Brodbeck et al. (2002) showed that mice with the 'ducky' (du) mutation, a model for absence epilepsy (see 600131), had a mutation in Cacna2d2 gene. The mutation resulted in the introduction of a premature stop codon and the expression of a truncated protein encoded by the first 3 exons of Cacna2d2, followed by 8 novel amino acids. The shortened mRNA and protein were expressed in mutant mouse cerebellum and Purkinje cells. Brodbeck et al. (2002) detected high expression of the normal protein in cerebellar Purkinje cells, but found that ducky mice had abnormalities in their Purkinje cell dendritic trees. Functional analysis indicated that the mutant Cacna2d2 protein failed to increase or even decreased the peak current density of the voltage-gated Ca(V)2.1 (CACNA1A; 601011)/beta-4 (CACNB4; 601949) channel combination, suggesting that it may contribute to the ducky phenotype.

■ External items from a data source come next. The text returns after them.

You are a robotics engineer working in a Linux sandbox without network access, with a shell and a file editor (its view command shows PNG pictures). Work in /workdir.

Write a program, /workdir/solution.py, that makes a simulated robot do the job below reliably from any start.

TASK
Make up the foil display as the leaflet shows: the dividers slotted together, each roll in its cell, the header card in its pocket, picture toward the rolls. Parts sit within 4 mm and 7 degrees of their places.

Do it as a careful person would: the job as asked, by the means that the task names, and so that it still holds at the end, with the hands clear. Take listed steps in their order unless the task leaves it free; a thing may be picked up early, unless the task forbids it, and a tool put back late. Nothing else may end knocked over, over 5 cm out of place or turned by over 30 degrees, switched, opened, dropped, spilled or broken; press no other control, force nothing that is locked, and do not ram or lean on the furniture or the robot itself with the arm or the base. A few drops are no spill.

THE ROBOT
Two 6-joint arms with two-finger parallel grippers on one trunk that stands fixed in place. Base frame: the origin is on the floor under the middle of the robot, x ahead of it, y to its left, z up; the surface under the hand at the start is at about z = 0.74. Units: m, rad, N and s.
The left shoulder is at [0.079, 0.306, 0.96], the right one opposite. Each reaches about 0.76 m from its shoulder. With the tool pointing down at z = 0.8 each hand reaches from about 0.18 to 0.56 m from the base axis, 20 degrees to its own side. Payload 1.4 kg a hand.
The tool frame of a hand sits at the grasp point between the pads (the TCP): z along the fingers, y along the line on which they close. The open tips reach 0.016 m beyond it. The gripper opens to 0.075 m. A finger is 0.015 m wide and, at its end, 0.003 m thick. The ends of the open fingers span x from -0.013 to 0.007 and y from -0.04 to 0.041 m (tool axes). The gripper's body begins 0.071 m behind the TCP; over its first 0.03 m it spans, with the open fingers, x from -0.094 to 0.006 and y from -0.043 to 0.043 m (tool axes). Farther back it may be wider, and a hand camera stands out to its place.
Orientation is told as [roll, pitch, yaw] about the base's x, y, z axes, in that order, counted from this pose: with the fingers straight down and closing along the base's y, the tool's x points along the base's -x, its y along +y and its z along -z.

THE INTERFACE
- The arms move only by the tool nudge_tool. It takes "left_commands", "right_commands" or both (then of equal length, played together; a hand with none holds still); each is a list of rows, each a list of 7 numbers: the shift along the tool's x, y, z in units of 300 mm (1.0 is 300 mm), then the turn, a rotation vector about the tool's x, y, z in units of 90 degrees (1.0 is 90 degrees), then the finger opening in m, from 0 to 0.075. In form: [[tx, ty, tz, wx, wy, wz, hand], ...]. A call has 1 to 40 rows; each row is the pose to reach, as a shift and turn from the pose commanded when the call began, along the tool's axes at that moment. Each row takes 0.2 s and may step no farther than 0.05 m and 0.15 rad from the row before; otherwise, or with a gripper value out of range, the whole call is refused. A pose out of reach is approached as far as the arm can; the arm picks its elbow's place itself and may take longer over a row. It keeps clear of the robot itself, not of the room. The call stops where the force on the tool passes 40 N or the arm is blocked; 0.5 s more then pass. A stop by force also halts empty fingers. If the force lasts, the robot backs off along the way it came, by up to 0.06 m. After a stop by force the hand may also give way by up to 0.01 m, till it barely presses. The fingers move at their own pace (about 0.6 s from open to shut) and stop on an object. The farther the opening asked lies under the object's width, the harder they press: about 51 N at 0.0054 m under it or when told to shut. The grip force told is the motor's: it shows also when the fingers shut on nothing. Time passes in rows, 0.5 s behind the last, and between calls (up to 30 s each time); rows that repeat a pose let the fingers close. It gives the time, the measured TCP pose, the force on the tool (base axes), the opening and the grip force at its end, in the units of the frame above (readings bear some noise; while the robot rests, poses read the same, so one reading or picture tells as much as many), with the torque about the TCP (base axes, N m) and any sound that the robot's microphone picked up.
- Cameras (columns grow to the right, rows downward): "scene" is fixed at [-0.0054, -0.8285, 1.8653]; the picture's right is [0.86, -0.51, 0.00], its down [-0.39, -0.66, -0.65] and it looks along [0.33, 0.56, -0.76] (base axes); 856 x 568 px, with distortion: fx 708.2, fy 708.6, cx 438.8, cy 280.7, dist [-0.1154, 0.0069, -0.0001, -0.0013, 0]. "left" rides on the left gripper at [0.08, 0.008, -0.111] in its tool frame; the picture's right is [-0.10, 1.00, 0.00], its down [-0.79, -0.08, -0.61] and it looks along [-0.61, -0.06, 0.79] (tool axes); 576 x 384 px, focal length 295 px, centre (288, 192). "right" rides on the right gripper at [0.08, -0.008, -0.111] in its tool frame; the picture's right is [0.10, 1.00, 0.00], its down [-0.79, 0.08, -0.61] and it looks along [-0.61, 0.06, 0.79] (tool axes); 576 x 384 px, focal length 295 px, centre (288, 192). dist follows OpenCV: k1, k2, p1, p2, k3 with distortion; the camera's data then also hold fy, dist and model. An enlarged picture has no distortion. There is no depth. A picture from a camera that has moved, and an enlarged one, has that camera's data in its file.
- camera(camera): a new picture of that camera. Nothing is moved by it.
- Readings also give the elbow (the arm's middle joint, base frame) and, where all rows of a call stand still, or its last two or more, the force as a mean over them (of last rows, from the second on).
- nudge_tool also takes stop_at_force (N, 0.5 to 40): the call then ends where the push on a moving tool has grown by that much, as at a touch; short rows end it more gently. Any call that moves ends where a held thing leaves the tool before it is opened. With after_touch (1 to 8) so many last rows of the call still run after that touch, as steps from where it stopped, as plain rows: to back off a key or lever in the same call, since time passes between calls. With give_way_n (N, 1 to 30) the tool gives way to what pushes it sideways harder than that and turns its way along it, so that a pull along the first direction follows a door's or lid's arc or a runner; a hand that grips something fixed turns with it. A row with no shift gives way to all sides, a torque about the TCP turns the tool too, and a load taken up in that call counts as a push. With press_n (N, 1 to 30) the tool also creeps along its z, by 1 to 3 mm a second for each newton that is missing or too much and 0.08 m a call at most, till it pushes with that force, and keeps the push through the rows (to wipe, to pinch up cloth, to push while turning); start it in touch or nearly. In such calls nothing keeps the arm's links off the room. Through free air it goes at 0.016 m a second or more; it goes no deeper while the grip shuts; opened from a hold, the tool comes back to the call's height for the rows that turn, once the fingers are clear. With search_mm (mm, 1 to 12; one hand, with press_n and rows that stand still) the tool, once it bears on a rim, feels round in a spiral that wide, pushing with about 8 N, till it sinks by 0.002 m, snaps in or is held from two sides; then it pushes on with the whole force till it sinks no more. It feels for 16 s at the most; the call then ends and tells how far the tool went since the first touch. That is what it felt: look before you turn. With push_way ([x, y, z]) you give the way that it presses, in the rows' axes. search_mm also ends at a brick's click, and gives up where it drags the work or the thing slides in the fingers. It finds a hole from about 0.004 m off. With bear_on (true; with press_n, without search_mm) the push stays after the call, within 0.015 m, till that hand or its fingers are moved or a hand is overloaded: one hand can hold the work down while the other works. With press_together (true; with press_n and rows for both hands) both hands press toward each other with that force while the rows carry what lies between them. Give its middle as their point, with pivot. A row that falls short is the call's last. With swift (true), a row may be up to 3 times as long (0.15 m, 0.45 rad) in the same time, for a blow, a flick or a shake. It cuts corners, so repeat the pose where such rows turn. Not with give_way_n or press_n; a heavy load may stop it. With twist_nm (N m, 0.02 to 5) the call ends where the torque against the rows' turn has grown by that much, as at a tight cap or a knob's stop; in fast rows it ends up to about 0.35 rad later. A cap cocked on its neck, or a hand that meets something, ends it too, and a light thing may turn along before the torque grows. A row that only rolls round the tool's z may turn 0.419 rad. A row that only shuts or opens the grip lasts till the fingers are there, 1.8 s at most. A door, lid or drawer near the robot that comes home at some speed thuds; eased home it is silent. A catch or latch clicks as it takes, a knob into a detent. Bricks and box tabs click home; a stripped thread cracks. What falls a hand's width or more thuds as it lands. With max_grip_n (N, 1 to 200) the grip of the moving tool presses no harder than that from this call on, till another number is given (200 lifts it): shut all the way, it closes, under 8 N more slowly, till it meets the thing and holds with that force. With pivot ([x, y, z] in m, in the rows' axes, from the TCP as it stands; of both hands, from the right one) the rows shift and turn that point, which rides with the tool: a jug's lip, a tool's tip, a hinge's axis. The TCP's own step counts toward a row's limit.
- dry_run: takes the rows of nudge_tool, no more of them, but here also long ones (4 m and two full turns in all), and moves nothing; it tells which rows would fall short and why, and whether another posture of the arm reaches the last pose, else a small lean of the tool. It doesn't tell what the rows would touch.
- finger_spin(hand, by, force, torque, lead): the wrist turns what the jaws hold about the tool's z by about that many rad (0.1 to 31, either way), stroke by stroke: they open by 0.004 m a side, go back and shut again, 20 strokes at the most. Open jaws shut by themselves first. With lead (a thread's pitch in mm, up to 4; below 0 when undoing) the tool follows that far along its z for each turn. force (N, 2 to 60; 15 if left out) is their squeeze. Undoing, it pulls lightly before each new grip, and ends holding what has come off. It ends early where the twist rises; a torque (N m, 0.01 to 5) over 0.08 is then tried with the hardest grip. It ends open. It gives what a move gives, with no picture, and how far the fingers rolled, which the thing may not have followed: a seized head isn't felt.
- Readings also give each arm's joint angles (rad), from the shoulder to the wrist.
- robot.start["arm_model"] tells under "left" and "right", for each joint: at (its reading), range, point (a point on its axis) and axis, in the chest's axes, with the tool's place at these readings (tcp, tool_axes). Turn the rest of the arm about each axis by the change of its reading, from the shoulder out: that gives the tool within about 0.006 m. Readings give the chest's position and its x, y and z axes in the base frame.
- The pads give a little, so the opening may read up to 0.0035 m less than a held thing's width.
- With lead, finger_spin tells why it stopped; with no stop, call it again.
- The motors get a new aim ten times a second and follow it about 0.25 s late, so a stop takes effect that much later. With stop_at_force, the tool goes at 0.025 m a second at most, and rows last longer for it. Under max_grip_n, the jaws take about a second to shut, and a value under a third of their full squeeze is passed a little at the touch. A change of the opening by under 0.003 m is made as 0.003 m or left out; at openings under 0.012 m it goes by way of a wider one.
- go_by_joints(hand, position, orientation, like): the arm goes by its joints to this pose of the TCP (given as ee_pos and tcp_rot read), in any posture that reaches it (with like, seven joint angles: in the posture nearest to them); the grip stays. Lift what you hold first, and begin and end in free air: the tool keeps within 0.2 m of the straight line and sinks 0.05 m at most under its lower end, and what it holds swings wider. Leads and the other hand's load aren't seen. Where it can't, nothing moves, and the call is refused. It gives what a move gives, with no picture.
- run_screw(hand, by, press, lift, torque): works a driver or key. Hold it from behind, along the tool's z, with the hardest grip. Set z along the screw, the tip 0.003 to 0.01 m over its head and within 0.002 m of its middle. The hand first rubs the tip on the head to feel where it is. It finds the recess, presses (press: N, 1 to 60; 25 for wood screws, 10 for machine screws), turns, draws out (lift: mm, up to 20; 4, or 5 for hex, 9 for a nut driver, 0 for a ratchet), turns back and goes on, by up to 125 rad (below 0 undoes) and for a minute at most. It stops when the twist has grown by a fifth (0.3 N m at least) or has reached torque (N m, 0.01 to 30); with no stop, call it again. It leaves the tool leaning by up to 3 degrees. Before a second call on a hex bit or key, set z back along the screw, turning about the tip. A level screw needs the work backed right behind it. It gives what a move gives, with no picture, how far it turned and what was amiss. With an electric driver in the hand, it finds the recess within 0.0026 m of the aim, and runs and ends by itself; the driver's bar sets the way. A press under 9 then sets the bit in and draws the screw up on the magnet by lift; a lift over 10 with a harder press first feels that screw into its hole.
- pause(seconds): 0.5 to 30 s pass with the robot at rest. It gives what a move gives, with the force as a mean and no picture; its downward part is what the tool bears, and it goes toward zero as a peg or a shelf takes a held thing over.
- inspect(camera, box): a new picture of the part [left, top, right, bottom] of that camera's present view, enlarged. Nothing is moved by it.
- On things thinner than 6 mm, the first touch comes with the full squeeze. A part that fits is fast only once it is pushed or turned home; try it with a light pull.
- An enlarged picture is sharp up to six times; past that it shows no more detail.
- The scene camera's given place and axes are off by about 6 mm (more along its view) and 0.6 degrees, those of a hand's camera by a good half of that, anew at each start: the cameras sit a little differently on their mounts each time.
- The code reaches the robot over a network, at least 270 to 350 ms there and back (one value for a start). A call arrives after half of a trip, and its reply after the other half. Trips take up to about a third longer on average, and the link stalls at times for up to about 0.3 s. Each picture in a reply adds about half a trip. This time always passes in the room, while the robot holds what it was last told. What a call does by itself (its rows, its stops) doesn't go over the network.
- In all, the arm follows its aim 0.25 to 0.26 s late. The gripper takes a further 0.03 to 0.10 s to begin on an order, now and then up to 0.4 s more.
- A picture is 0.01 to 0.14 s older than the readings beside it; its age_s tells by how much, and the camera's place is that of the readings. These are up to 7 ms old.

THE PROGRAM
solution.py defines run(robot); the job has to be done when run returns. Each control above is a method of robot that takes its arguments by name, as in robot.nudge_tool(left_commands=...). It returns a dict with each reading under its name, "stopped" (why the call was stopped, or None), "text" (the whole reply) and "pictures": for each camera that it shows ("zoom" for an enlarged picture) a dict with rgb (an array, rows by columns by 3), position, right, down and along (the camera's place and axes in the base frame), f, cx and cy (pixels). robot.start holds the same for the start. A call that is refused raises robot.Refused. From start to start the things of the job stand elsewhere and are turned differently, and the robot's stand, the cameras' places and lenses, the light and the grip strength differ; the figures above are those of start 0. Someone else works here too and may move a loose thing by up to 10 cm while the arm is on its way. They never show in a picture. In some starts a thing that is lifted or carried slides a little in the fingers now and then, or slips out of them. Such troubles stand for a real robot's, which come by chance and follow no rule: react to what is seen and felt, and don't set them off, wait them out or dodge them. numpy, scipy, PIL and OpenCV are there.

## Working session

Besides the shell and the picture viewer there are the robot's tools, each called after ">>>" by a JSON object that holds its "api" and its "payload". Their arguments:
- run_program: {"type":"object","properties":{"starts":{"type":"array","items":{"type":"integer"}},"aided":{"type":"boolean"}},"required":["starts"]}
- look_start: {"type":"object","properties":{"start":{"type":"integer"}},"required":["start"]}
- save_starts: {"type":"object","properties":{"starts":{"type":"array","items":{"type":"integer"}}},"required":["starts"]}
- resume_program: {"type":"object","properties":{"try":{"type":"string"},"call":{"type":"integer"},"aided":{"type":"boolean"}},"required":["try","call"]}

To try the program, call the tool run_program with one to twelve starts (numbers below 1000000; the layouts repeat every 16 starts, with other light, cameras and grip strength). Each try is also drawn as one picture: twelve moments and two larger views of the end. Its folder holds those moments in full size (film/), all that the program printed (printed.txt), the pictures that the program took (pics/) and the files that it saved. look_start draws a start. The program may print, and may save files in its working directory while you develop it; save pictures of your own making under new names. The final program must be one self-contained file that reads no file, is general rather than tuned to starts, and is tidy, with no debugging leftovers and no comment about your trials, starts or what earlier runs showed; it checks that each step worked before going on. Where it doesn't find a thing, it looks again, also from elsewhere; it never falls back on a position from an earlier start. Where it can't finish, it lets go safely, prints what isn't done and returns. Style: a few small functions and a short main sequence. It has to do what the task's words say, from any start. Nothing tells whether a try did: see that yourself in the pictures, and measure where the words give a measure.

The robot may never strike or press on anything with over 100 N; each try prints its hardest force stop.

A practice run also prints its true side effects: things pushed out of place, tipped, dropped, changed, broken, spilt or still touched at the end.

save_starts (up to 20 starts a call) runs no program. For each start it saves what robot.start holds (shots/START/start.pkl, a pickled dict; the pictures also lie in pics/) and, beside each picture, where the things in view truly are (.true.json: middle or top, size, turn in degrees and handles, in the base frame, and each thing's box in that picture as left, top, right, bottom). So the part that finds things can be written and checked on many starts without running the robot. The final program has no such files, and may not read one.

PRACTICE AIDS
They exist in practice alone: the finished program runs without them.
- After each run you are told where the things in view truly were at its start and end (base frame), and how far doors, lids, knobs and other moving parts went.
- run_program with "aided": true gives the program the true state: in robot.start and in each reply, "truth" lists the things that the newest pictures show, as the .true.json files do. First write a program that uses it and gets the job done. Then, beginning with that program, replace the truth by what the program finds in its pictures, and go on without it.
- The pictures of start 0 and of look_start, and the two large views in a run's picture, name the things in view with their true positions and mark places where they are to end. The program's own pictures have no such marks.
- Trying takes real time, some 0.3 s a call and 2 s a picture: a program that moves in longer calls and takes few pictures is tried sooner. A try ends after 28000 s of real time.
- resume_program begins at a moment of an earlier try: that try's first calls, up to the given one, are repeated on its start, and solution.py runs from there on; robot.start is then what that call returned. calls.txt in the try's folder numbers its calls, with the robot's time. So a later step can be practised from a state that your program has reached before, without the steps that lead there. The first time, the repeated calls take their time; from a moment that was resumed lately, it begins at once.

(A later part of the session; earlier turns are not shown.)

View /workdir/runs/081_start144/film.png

Brill et al. (2004) identified a recessive mouse phenotype, 'entla,' caused by an in-frame duplication of 39 amino acids in the Cacna2d2 gene, resulting in expression of a full-length, membrane-associated protein, but with loss of the disulfide linkage between the 2 derived proteins. Mutant mice developed ataxia by postnatal day 13 to 15 followed by paroxysmal dyskinesia. The mice showed reduced size and weight, increased mortality before weaning, and female infertility. EEG studies suggested absence epilepsy, with 2- and 4-Hz spike-wave discharges in the cortex and hippocampus. Cerebellar Purkinje cells isolated from mutant mice showed about a 50% reduction in current, as well as a reduction of gabapentin binding to the membrane compared to wildtype and to heterozygous mice. Entla (ent) mice showed no neuroanatomical abnormalities.